It -- it seems to me where the ambiguity is precisely is that none of us doubts, I don't think, that what Congress is after with this extra two-year mandatory is identity theft.
And where the argument lies is between, did Congress do this by punishing people only who intend to engage in identity theft or people who, while not intending to do so, have that effect?
That's the issue.
Mr. Heytens: --I think that is the effect.
Justice Breyer: And I don't think I can resolve that one way or the other from anything you have said.
It's rather hard to say.
So, therefore, suppose I use the rule of lenity this way, which I am trying out, I'm not buying it: In the case of mandatory-minimum sentences, there is a particularly strong argument for a rule of lenity with bite.
And that is because mandatory minimums, given the human condition, inevitably throw some people into the box who shouldn't be there.
And if this person should be there and we put him outside, the judge could give him the same sentence anyway.

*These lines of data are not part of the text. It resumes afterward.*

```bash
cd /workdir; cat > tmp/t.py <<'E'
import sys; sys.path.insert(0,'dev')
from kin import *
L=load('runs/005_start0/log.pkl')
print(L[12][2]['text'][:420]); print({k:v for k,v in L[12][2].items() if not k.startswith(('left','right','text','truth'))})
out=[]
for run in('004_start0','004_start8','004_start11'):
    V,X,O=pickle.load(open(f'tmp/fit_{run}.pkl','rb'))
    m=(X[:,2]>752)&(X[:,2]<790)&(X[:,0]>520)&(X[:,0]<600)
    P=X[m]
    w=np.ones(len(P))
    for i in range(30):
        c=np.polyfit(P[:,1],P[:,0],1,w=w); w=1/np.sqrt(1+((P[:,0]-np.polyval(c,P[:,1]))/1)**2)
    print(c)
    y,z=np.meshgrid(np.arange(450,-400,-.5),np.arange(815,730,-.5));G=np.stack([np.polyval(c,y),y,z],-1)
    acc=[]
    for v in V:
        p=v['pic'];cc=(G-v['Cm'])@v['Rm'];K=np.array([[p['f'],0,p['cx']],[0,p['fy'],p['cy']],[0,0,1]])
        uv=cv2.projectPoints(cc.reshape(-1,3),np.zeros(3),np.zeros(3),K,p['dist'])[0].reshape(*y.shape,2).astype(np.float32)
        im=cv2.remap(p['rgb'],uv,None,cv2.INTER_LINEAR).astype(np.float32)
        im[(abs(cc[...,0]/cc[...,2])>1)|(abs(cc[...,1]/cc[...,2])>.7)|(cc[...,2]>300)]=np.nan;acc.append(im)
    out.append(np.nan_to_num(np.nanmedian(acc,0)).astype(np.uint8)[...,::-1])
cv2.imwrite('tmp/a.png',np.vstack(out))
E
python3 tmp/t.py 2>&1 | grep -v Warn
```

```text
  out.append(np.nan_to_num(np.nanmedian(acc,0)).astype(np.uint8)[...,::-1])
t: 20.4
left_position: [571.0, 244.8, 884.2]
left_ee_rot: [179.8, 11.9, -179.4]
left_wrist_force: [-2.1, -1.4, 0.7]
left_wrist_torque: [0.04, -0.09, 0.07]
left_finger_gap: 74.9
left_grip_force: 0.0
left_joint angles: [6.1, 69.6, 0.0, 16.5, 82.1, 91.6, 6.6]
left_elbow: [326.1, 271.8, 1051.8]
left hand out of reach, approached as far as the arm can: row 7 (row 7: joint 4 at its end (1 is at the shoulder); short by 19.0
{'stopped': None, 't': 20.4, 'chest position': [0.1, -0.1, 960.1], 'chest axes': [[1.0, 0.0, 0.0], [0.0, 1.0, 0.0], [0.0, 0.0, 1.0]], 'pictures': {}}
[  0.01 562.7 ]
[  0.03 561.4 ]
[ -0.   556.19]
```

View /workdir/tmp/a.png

So the harm by mistakenly throwing a person outside the box through the rule of lenity to the government is small.
The harm to the individual by wrongly throwing him into the box is great.
The rule of lenity is, therefore, limited to a very small subset of cases where it has particular force, but this is one of them.
Mr. Heytens: Justice Breyer, I -- I guess what I would say first and foremost is I -- I think that would be a fairly significant reconceptualization of the purpose of the rule of lenity--
Justice Breyer: That's why I raised it.
Mr. Heytens: --Right.
The Court -- if I could just explain why I think that--
Justice Scalia: You'd have to rename it the rule of, you know, who gets hurt the most or something.
Mr. Heytens: --The rule of mandatory minimums--
Justice Scalia: Not lenity.
Mr. Heytens: --The Court has said over and over again that the two purposes of the rule of lenity are providing fair warning to people before their conduct subjects them to criminal punishment and to demonstrate a proper respect for the lawmaking powers of Congress.
I don't think the fact that a statute imposes a mandatory minimum triggers either one of those concerns in and of itself.
Justice Ginsburg: But what about the -- the even division -- I think it's an even division, 3/3 -- is it a 3/3 split?
And if you wanted one indication that this statute is indeed grievously ambiguous, is that that good minds have reached opposite conclusions with well-reasoned decisions on both sides.
So it seems to me that this is a very strong argument that this is an ambiguous statute, unusually so.
And I factor into that the answer that was given to Judge Friedman's question, which astonished me the first time I read it: That a prosecutor would say, yes, the same -- no different degree of culpability.
One happened to get a fictitious number; the other happened to get a real number.
Two years for the second one.
There is no difference at all in the state of mind of -- of the two defendants.
That's -- that's why I think the -- the ambiguity argument is strong.
Why in the world would Congress want to draw such a line?
Mr. Heytens: Well, again, if I could -- there are several things there.
If I could start with the last one, why would Congress want to draw such a line, I think the reason Congress would want to draw such a line is for several reasons.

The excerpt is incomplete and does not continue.